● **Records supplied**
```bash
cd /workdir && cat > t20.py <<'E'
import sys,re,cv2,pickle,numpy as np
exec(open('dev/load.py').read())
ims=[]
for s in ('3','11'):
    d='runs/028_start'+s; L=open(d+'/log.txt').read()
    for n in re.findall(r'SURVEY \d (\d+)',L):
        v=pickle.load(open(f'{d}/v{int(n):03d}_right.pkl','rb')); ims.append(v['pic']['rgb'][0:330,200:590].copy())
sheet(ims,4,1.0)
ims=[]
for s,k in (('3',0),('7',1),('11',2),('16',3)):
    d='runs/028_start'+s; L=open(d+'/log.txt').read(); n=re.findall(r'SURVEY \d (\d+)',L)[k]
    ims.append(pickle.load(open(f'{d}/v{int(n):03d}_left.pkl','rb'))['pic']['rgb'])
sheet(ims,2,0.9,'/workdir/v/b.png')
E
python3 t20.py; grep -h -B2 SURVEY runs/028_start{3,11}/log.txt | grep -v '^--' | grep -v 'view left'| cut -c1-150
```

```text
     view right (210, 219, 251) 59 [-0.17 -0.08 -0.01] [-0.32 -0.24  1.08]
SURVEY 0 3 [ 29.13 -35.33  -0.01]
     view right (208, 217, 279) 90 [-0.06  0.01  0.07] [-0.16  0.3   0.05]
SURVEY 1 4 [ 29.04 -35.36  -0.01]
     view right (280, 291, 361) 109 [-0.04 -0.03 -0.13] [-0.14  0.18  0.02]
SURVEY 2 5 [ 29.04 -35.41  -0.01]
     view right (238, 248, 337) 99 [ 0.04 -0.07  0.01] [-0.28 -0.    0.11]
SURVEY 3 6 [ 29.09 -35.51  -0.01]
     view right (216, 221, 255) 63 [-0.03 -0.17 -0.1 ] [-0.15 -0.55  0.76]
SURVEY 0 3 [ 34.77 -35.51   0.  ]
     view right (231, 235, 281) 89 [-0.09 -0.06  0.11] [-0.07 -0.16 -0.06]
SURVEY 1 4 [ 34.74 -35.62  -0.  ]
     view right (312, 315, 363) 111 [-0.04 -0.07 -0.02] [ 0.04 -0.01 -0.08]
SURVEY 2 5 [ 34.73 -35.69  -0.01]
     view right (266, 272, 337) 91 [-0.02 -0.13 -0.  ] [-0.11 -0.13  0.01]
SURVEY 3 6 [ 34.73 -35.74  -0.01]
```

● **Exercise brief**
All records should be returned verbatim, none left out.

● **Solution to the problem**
```bash
cd /workdir && cat > t20.py <<'E'
import sys,re,cv2,pickle,numpy as np
exec(open('dev/load.py').read())
ims=[]
for s in ('3','11'):
    d='runs/028_start'+s; L=open(d+'/log.txt').read()
    for n in re.findall(r'SURVEY \d (\d+)',L):
        v=pickle.load(open(f'{d}/v{int(n):03d}_right.pkl','rb')); ims.append(v['pic']['rgb'][0:330,200:590].copy())
sheet(ims,4,1.0)
ims=[]
for s,k in (('3',0),('7',1),('11',2),('16',3)):
    d='runs/028_start'+s; L=open(d+'/log.txt').read(); n=re.findall(r'SURVEY \d (\d+)',L)[k]
    ims.append(pickle.load(open(f'{d}/v{int(n):03d}_left.pkl','rb'))['pic']['rgb'])
sheet(ims,2,0.9,'/workdir/v/b.png')
E
python3 t20.py; grep -h -B2 SURVEY runs/028_start{3,11}/log.txt | grep -v '^--' | grep -v 'view left'| cut -c1-150
```

```text
     view right (210, 219, 251) 59 [-0.17 -0.08 -0.01] [-0.32 -0.24  1.08]
SURVEY 0 3 [ 29.13 -35.33  -0.01]
     view right (208, 217, 279) 90 [-0.06  0.01  0.07] [-0.16  0.3   0.05]
SURVEY 1 4 [ 29.04 -35.36  -0.01]
     view right (280, 291, 361) 109 [-0.04 -0.03 -0.13] [-0.14  0.18  0.02]
SURVEY 2 5 [ 29.04 -35.41  -0.01]
     view right (238, 248, 337) 99 [ 0.04 -0.07  0.01] [-0.28 -0.    0.11]
SURVEY 3 6 [ 29.09 -35.51  -0.01]
     view right (216, 221, 255) 63 [-0.03 -0.17 -0.1 ] [-0.15 -0.55  0.76]
SURVEY 0 3 [ 34.77 -35.51   0.  ]
     view right (231, 235, 281) 89 [-0.09 -0.06  0.11] [-0.07 -0.16 -0.06]
SURVEY 1 4 [ 34.74 -35.62  -0.  ]
     view right (312, 315, 363) 111 [-0.04 -0.07 -0.02] [ 0.04 -0.01 -0.08]
SURVEY 2 5 [ 34.73 -35.69  -0.01]
     view right (266, 272, 337) 91 [-0.02 -0.13 -0.  ] [-0.11 -0.13  0.01]
SURVEY 3 6 [ 34.73 -35.74  -0.01]
```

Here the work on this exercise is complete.